VAMOS PENSAR JUNTOS UMA NOVA BIBLIOTECONOMIA?

  1. A Primavera Árabe: Espere o excepcional
  2. O argumento para melhores bibliotecas: aumentar o impacto
  3. A missão das bibliotecas: muito mais que livros
  4. Facilitando a criação de conhecimento
  5. Melhorar a sociedade: acredite!
  6. Comunidades: a plataforma
  7. Bibliotecários: trabalhem com brilhantismo
  8. Plano de Ação: Acredite Mais

Introdução

Acredito que uma Biblioteconomia exemplar, daquela que todos queremos, deva ultrapassar fronteiras. Esta Biblioteconomia é exemplar enquanto está na universidade, ou na esfera pública, ou nas escolas. Por esta razão, este livro não é somente sobre o que acreditamos de bibliotecas públicas ou escolares, mas sim de todas as bibliotecas. As bibliotecas escolares têm muito a ensinar às outras sobre questões que abordam avaliação e aprendizagem. Bibliotecas públicas têm muito a compartilhar sobre como trabalhar com uma variada gama demográfica. Bibliotecas universitárias compreendem o poder da criação de conhecimento. Bibliotecas especializadas podem nos ensinar sobre medição de impacto.

Ao longo deste livro, usarei muito a palavra “comunidade” no seu sentido mais amplo. Enquanto o Capítulo 6 não chega, onde falarei mais a respeito disso, resta saber que comunidade é um grupo de pessoas que se reúnem em torno de algo que tem em comum. Uma universidade é uma comunidade, bem como um escritório de advocacia ou um hospital.

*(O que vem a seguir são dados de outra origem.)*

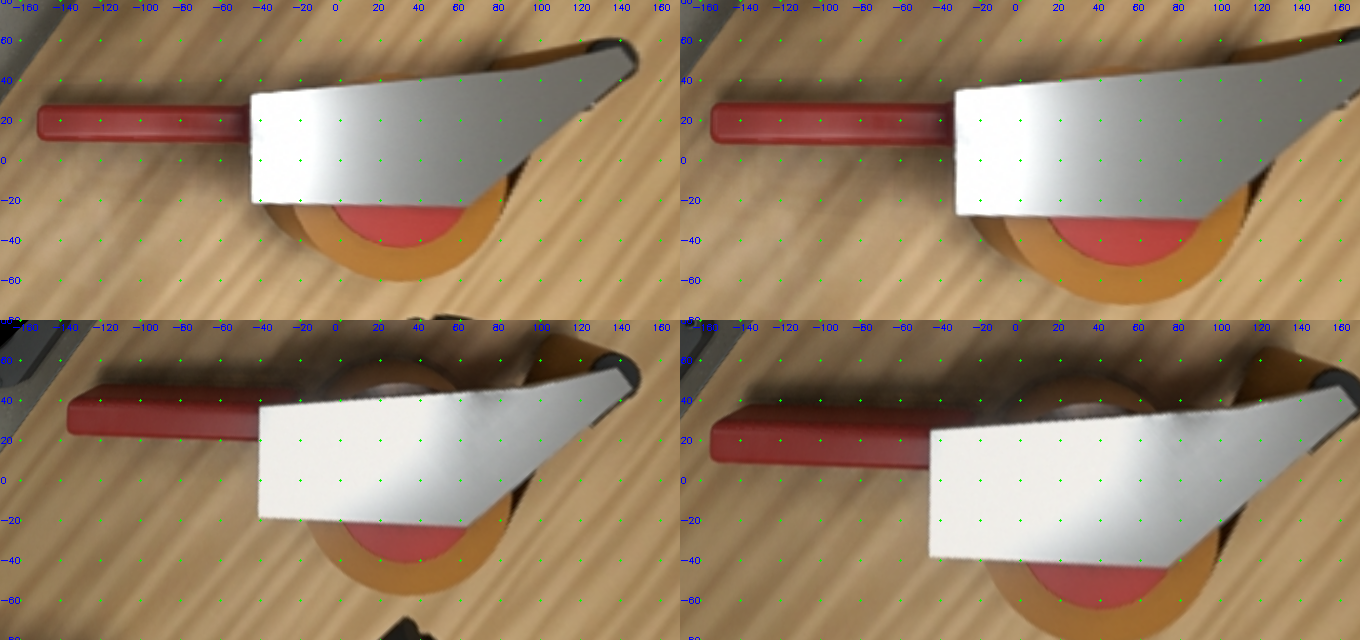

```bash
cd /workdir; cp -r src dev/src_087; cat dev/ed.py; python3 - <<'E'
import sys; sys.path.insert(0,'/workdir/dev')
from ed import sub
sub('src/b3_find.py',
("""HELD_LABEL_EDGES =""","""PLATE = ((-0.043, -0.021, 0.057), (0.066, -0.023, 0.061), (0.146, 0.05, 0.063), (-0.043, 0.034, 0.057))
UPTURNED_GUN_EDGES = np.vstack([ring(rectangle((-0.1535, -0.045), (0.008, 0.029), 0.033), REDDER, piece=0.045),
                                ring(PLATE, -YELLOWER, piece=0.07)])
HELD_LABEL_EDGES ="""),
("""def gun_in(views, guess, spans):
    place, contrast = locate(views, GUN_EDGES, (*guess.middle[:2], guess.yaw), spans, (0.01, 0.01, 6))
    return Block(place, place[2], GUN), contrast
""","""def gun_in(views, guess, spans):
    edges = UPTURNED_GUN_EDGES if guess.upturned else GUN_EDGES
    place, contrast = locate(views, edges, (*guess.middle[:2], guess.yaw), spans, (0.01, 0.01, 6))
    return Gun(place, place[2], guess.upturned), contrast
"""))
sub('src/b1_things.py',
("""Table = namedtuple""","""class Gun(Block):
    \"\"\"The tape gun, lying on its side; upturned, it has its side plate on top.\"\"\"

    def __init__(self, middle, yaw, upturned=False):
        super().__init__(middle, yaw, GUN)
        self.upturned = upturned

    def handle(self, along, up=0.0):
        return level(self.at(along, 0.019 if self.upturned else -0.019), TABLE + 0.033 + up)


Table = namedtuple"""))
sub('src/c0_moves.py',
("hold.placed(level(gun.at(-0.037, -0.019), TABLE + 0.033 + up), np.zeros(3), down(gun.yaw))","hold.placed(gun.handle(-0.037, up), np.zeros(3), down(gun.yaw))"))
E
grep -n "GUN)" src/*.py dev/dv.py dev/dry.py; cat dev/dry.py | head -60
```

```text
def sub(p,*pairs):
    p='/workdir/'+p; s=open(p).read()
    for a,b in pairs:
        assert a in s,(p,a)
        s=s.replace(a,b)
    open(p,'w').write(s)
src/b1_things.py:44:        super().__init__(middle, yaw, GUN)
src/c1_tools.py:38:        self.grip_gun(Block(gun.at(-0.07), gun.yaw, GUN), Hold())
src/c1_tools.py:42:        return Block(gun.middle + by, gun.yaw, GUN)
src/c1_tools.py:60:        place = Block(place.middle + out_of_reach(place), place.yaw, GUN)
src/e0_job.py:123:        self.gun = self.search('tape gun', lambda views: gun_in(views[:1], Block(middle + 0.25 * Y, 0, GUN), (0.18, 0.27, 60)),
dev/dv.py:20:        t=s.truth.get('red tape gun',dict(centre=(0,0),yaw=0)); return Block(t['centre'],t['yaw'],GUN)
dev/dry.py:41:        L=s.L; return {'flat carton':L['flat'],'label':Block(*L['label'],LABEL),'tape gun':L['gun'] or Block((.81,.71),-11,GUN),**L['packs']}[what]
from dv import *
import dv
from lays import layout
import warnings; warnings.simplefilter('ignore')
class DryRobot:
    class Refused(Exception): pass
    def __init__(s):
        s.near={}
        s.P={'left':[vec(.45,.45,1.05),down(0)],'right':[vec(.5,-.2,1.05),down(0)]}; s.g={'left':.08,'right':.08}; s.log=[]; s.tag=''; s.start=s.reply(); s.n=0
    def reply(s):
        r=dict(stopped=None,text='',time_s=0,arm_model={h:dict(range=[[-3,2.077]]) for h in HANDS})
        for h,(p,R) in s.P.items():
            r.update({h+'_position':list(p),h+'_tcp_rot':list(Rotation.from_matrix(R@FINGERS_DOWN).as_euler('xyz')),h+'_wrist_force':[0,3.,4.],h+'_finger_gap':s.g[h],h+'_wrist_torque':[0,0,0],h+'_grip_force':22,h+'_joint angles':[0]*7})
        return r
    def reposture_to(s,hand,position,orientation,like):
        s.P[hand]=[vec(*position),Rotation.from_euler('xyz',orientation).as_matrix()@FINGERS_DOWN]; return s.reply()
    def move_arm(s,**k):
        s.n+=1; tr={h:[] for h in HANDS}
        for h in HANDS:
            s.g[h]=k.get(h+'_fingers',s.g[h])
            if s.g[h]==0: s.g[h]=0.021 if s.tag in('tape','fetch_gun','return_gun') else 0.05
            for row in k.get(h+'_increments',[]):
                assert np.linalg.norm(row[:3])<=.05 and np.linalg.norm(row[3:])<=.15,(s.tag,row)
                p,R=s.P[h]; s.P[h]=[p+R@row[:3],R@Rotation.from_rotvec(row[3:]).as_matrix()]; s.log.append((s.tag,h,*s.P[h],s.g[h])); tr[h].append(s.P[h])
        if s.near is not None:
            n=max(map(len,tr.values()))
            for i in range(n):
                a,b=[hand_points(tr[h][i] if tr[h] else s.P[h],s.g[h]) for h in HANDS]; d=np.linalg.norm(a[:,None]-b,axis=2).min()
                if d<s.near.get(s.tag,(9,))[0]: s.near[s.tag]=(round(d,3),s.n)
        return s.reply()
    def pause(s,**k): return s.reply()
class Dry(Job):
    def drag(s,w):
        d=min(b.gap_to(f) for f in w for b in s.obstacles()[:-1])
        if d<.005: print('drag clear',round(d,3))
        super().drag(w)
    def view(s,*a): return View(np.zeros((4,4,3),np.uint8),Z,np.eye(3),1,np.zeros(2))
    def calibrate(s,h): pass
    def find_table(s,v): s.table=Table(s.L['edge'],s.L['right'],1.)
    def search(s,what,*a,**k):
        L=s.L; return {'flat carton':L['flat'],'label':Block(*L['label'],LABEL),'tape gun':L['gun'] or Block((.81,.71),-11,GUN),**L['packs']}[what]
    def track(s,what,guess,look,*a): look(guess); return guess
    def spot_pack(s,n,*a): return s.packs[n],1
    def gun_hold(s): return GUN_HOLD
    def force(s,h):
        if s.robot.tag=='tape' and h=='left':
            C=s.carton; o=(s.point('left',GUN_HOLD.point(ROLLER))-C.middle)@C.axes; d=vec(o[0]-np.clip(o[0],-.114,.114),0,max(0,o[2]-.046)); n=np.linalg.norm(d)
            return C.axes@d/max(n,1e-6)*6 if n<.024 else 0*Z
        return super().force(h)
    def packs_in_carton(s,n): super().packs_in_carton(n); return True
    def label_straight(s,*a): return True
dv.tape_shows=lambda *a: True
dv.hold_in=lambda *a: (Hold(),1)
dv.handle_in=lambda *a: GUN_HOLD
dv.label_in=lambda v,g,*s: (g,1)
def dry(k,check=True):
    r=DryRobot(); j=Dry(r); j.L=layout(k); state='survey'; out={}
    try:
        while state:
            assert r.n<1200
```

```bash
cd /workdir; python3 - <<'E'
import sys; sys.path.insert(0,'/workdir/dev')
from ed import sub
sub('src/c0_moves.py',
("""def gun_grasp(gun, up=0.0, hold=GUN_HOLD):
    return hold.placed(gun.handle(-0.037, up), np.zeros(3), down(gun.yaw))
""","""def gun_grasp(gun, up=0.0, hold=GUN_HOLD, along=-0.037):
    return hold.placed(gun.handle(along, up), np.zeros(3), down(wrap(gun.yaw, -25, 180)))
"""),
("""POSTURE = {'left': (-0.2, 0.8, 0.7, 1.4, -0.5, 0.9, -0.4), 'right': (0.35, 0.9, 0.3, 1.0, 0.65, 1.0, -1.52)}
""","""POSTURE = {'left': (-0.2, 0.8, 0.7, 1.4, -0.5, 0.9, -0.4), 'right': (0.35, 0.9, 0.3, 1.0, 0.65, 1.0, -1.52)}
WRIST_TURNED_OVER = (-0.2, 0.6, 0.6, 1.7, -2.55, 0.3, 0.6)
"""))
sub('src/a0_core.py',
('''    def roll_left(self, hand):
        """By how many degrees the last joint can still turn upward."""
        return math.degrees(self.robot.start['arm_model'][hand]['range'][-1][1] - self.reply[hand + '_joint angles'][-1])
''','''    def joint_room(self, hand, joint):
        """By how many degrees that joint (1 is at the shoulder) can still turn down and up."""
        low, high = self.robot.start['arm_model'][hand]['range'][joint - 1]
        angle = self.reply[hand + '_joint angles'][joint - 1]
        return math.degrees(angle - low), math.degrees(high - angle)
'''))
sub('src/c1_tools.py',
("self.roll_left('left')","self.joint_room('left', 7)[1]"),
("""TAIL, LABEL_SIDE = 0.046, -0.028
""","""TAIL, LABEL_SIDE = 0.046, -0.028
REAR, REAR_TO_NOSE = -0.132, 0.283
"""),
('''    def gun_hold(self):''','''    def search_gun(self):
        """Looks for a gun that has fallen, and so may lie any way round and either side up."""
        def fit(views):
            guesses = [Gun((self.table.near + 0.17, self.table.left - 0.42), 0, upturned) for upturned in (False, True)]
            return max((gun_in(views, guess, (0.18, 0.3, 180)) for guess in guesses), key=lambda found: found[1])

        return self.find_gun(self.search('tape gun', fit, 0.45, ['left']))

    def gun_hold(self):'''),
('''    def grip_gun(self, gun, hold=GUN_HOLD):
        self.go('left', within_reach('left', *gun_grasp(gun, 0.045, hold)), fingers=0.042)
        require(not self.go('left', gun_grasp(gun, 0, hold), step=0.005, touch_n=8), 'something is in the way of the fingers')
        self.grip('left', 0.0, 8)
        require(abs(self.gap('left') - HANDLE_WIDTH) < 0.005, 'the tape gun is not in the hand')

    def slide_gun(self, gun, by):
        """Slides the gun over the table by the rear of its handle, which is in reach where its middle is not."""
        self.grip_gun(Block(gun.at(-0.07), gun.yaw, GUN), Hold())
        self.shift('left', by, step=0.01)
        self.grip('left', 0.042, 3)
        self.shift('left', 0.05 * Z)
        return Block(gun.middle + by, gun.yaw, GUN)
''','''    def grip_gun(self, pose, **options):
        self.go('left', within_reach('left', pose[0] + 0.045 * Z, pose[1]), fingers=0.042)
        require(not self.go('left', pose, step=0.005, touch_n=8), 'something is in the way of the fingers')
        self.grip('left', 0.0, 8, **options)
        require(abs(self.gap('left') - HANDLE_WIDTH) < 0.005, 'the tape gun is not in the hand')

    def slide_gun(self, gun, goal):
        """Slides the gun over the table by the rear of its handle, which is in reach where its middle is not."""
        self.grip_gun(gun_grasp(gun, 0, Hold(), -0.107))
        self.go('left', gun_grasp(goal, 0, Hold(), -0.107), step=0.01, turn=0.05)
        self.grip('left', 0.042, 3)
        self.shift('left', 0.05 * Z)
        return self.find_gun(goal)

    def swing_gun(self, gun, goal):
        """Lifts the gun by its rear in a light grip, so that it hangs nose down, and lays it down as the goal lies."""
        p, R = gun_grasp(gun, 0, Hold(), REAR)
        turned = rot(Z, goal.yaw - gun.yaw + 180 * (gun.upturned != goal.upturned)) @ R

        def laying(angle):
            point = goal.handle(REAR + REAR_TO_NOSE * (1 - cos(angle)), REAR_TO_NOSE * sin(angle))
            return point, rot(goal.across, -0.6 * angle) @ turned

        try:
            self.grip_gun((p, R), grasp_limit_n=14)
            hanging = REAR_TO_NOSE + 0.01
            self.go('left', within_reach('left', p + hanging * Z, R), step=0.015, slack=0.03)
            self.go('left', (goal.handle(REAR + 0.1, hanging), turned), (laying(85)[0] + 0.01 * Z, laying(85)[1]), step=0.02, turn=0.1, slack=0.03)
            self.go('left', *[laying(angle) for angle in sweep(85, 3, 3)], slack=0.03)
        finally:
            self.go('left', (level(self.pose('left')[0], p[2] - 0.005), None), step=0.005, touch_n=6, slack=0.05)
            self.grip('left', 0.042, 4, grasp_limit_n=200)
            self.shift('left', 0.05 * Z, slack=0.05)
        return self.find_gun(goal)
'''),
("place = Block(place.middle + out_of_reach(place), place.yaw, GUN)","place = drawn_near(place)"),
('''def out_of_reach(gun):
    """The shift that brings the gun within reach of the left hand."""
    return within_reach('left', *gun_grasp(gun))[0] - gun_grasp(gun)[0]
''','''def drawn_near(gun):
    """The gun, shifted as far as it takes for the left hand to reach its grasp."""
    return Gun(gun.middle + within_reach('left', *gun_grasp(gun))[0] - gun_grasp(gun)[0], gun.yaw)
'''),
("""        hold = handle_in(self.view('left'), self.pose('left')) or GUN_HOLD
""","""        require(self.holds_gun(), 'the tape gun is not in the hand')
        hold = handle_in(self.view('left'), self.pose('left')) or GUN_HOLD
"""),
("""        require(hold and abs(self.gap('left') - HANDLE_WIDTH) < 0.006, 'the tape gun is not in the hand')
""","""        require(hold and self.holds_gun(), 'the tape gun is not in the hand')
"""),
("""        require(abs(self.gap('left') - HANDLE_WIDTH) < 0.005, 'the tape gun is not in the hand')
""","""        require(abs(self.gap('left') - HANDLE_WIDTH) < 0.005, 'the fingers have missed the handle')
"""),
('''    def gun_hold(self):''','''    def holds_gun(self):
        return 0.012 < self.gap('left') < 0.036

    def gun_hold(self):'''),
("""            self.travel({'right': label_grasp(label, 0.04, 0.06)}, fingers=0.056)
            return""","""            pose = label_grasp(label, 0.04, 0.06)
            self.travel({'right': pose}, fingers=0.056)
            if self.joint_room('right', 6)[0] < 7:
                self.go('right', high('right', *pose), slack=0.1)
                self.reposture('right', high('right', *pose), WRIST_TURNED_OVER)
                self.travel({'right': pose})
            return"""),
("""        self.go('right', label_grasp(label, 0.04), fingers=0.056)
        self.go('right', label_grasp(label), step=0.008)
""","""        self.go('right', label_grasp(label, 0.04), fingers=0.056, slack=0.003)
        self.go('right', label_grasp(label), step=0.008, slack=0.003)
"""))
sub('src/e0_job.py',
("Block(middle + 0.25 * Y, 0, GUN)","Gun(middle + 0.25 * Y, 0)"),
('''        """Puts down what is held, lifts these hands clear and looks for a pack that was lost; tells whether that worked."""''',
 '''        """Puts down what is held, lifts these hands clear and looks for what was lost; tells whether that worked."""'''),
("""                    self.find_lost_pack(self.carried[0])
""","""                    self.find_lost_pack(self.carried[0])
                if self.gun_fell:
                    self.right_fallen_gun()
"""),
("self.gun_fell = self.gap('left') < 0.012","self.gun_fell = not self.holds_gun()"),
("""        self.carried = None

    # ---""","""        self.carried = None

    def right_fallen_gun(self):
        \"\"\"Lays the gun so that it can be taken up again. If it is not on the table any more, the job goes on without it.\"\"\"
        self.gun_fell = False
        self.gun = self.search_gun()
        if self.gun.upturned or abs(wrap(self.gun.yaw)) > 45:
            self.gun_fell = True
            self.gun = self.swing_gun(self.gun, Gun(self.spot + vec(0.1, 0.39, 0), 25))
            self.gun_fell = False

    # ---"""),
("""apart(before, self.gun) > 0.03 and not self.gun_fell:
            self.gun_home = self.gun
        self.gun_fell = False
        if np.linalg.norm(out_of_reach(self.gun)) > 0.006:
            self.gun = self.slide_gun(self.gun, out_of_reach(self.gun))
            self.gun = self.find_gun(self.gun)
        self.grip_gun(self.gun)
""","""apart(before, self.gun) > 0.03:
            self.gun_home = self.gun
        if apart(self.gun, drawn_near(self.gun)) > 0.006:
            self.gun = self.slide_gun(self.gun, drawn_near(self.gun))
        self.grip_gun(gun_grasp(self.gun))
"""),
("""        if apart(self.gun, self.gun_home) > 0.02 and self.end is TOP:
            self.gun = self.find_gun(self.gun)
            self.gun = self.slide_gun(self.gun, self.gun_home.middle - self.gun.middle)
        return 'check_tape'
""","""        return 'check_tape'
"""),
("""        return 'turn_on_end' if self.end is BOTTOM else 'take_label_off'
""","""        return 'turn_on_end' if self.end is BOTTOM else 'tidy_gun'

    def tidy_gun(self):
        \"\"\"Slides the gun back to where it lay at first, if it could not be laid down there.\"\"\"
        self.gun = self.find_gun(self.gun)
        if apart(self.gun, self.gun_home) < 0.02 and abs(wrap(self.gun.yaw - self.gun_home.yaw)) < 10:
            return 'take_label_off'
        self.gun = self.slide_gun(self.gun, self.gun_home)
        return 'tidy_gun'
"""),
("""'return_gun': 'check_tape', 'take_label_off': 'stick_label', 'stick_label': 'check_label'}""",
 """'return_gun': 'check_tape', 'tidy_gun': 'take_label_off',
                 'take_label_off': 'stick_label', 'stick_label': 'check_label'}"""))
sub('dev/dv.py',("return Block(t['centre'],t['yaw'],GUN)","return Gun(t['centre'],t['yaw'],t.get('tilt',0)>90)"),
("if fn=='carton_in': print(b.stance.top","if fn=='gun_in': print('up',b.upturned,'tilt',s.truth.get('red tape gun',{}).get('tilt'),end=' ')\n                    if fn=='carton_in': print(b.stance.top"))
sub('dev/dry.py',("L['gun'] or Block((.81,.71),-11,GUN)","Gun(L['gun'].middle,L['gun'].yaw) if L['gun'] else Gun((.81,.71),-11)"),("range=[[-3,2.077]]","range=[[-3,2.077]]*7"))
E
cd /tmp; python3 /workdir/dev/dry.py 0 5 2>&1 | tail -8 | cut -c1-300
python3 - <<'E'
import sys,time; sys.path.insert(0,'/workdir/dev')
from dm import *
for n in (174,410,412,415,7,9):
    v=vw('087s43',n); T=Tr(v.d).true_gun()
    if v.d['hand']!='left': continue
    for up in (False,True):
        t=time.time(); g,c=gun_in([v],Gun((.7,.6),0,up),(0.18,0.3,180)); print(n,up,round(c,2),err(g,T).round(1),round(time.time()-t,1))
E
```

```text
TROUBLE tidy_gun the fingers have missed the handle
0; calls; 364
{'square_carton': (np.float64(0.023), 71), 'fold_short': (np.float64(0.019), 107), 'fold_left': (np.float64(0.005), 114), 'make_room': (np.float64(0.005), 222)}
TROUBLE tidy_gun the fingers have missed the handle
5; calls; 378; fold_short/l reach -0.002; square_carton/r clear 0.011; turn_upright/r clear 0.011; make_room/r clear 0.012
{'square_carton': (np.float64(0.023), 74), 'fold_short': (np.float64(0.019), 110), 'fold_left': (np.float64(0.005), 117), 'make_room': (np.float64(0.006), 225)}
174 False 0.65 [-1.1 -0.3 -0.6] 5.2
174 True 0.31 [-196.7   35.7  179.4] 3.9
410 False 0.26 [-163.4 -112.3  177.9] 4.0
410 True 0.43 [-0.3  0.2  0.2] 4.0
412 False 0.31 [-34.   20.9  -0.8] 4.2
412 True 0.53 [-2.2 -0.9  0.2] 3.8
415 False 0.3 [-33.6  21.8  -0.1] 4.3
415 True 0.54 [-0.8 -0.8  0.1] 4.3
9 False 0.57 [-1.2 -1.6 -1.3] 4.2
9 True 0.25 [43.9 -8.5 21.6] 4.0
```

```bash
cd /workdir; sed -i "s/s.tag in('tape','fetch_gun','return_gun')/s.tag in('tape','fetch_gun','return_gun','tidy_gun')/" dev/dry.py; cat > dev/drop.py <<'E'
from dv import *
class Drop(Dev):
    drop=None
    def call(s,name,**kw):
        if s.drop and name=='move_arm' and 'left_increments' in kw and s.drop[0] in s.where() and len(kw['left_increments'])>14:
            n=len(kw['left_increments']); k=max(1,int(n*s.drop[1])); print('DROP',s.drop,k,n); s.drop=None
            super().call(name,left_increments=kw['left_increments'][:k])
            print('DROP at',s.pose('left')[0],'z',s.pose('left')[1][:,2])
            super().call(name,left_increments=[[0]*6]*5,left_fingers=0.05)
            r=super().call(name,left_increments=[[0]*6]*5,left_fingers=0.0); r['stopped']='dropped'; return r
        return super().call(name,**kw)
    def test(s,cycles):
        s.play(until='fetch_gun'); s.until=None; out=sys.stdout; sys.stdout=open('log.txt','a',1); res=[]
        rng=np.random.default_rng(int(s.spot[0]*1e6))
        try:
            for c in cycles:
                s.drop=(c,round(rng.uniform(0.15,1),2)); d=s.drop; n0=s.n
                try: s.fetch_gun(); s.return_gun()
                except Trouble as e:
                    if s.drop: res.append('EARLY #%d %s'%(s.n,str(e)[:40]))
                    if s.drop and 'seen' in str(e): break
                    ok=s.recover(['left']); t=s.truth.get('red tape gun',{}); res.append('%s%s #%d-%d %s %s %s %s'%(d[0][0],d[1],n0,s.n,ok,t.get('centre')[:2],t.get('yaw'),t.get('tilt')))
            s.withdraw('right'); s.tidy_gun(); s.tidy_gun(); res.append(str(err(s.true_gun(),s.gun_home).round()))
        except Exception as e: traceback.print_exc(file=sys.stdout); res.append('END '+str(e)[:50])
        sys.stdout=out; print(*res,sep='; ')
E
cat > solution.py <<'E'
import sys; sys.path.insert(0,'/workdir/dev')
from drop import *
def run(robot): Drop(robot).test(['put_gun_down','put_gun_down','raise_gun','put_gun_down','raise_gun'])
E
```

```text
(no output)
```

Meu objetivo neste livro é mostrar o potencial das bibliotecas. Este potencial jamais será alcançado se as bibliotecas ou suas comunidades construírem fronteiras rígidas. Você pode usar o que funciona em pequenas bibliotecas para informar as grandes. Ideias que nascem em bibliotecas públicas podem ser facilmente utilizadas em uma universidade ou empresa.

Onde eu puder, tentarei trazer diferentes exemplos de bibliotecas. Falar mais sobre a construção de pontes do que de paredes. Você espera que sua biblioteca e a sua comunidade olhem além das categorias em que estão. A inovação vem de todos os lugares e cabe a cada um de nós trazê-la para seu contexto.

Nota Especial aos bibliotecários

Este livro é para você utilizar quando estiver trabalhando com sua comunidade. As principais ideias são exploradas com uma profundidade maior nas técnicas do bibliotecário em meu outro livro, The Atlas of New Librarianship[1]. Se você gostaria de promover ou estudar melhor os conceitos aqui apresentados, recomendo que você leia o Atlas.

 

 

1. A Primavera Árabe: Espere o excepcional

A Primavera Árabe chegou ao Egito. No início de 2011, após o sucesso de uma revolução na Tunísia, egípcios foram às ruas para reclamarem das mudanças feitas por um governo que estava no poder há quase 30 anos. Enquanto grande parte da mídia concentrava-se nos protestos que aconteciam na praça Tahrir, na cidade do Cairo, muitos outros começavam na cidade portuária de Alexandria. Em ambas, pessoas de diferentes gerações e classes socioeconômicas, clamavam por liberdade, justiça e igualdade social. Em uma tentativa de restaurar a Constituição, que foi vista no início como uma atitude pacífica, acabou por levar à morte de 846 pessoas e mais de 6 mil feridos em todo o Egito[2]. Às 18h de 28 de janeiro, após a abertura de prisões, liberando assassinos e estupradores às ruas, toda a segurança se esvaiu de Alexandria. Aproveitando o caos, gangues de saqueadores também tomaram os espaços públicos.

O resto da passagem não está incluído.